自動車産業が米国で大きく発展した深い理由とは 経営者が意識しておくべき「与件」を読み解く

街道ネットワークの有無で差がつく
前回の記事では、自動車産業の、供給サイドの基礎条件(鉄道、電気、石油)における欧米間格差を指摘しました。
自動車産業には、需要サイドの基礎条件にも同様の格差がありました。
自動車の市場を立ち上げるプロセスは、米国のほうが欧州に比べて格段に容易だったと考えられるのです。ここでは、それについて述べていきます。
たとえば英国勢のスタートは、ロールスロイス(Rolls-Royce)が1904年、オースティン(Austin)が1905年、モーリス(Morris)が1912年、ベントレー(Bentley)が1919年です。

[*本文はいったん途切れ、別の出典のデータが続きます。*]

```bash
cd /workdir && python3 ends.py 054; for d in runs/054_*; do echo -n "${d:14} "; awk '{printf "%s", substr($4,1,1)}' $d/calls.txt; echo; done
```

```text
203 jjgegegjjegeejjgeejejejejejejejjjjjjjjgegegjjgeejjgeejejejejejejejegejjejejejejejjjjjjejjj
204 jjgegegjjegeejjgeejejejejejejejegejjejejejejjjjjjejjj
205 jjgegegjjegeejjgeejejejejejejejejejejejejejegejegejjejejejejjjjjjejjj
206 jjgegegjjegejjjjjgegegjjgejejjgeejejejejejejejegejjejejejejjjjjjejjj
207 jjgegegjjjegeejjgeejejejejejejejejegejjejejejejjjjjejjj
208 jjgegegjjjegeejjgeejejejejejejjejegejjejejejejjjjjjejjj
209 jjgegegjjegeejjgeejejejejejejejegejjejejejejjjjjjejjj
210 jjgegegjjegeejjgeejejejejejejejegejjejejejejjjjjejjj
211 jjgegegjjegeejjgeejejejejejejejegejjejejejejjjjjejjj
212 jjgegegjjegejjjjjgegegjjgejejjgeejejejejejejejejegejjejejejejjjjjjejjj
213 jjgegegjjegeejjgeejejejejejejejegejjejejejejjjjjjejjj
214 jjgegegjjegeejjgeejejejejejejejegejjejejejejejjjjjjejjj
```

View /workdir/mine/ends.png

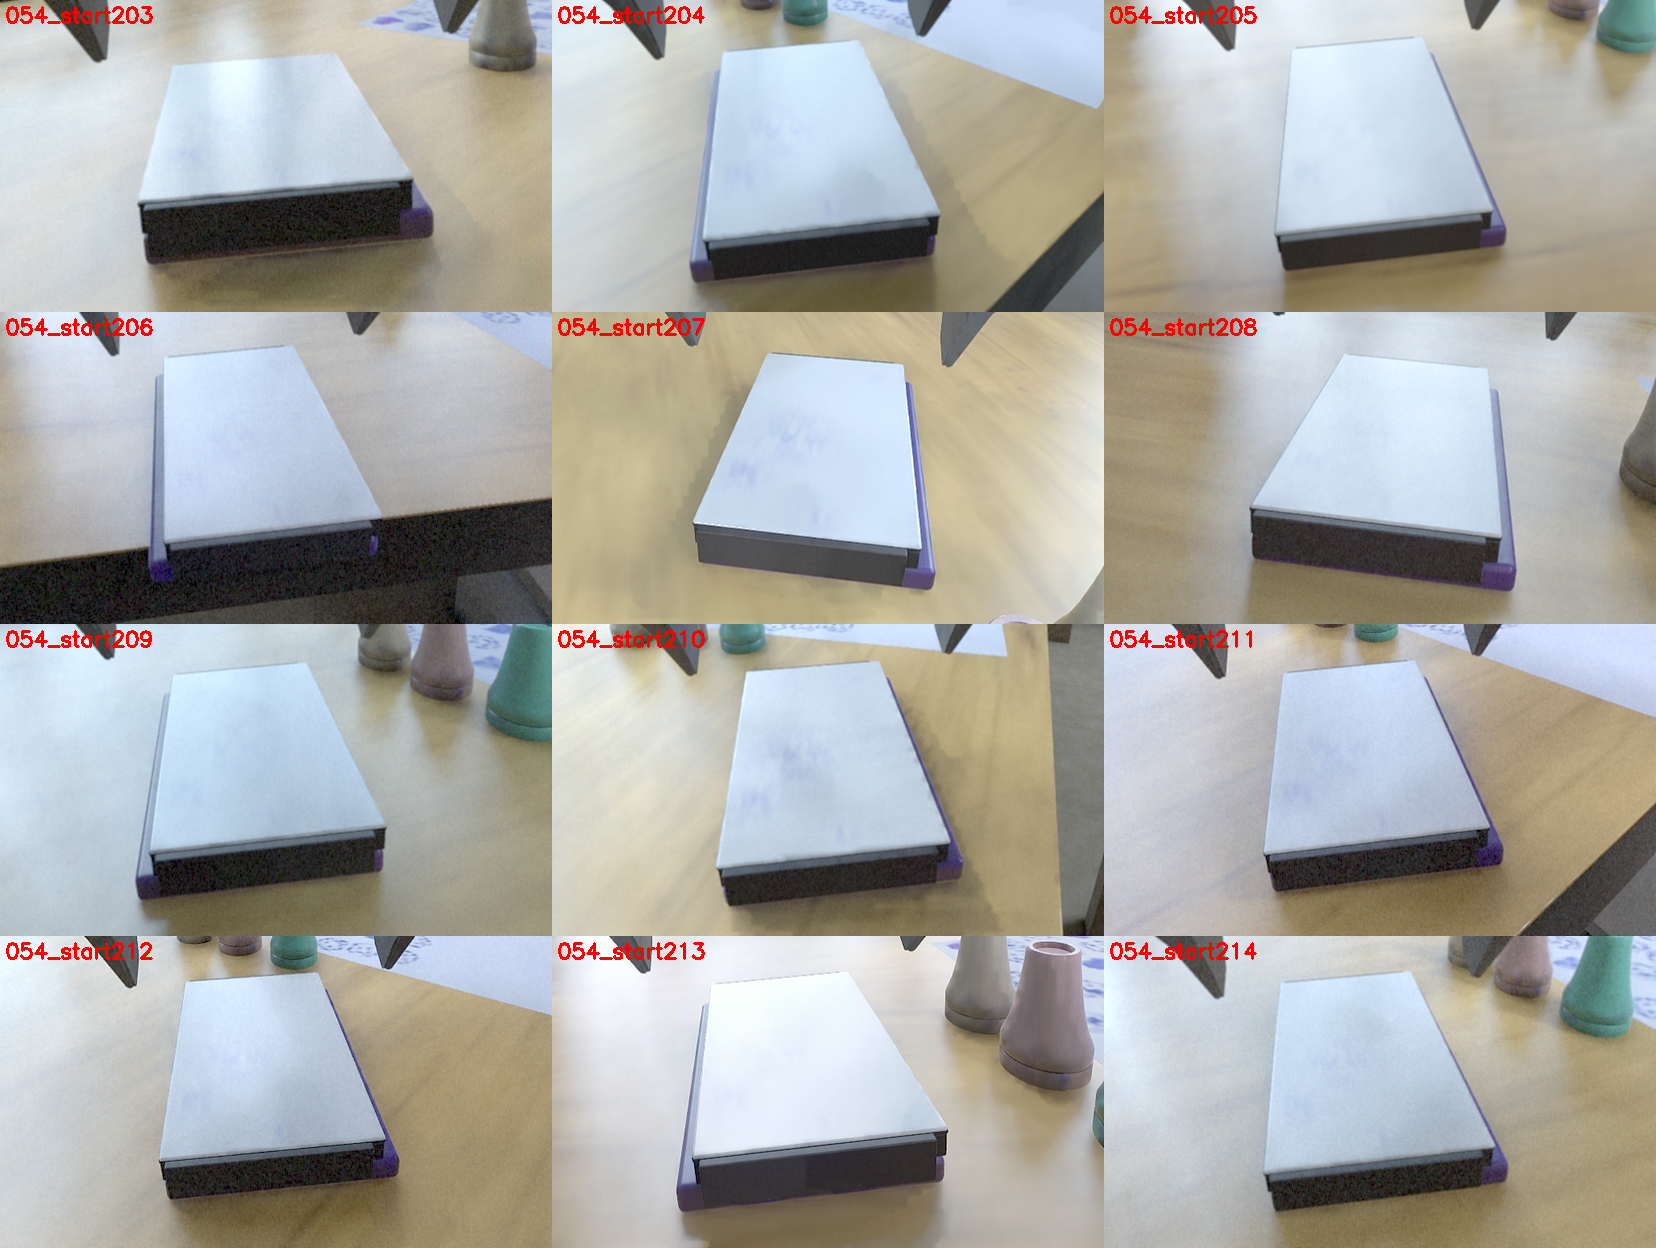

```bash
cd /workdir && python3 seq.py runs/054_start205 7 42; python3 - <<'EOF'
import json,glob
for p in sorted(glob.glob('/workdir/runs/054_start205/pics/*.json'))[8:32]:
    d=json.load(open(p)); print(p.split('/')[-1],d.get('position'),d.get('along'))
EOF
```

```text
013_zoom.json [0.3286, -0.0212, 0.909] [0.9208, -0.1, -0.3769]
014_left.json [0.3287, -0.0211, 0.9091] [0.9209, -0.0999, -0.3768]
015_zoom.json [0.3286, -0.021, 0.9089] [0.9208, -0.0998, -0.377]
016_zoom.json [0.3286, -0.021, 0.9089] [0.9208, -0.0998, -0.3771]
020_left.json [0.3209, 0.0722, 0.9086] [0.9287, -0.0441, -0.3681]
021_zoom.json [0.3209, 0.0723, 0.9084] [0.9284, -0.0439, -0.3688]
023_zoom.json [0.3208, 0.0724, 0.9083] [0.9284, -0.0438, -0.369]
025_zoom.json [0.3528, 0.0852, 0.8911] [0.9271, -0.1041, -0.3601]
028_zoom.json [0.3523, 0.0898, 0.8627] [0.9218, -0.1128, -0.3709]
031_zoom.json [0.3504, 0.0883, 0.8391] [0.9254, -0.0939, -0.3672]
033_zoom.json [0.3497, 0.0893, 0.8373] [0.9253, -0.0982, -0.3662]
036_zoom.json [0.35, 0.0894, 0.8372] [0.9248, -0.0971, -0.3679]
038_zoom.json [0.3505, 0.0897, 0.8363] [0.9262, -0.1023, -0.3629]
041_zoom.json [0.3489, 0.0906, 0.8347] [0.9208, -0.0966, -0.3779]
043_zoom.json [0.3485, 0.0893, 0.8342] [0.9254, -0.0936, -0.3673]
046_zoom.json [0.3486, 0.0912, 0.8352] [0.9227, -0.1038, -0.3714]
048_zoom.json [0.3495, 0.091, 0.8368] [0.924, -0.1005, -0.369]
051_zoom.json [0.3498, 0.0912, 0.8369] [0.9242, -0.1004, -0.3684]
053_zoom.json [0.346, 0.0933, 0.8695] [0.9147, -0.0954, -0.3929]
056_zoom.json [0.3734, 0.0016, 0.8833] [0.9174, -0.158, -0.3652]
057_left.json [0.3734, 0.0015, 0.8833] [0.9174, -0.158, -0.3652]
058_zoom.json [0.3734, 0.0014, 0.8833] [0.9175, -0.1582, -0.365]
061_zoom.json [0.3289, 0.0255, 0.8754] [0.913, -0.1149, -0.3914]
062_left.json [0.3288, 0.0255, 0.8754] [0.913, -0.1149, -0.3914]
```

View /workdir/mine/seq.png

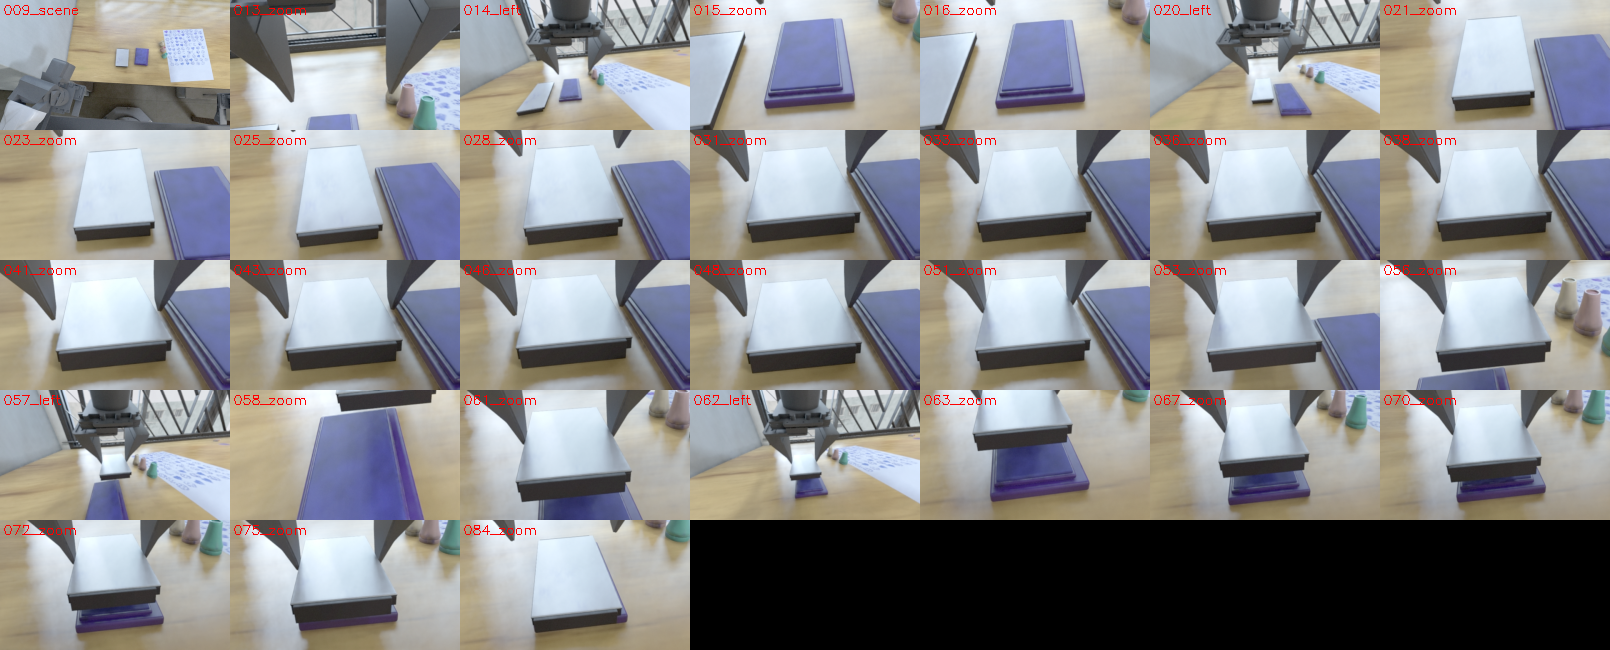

一方米国では、1893年のシカゴ万博でダイムラー(Daimler)車1台を間近に見た起業家たちが直ちに挑戦を開始しました。
名乗りを上げたのは、デュリア(Duryea)兄弟が1895年、ランサム・エリ・オールズ(Ransom Eli Olds)が1897年、パッカード(Packard)兄弟が1898年、ヘンリー・フォード(Henry Ford)が1899年でした。
米国に比べて英国の後れが目立つのは、需要サイドの相違が投影されています。
欧州は、とくに西方でローマ帝国が建設したインフラストラクチャーを継承しています。その最たるものが、「すべての道はローマに通ず」と言われる街道のネットワークです。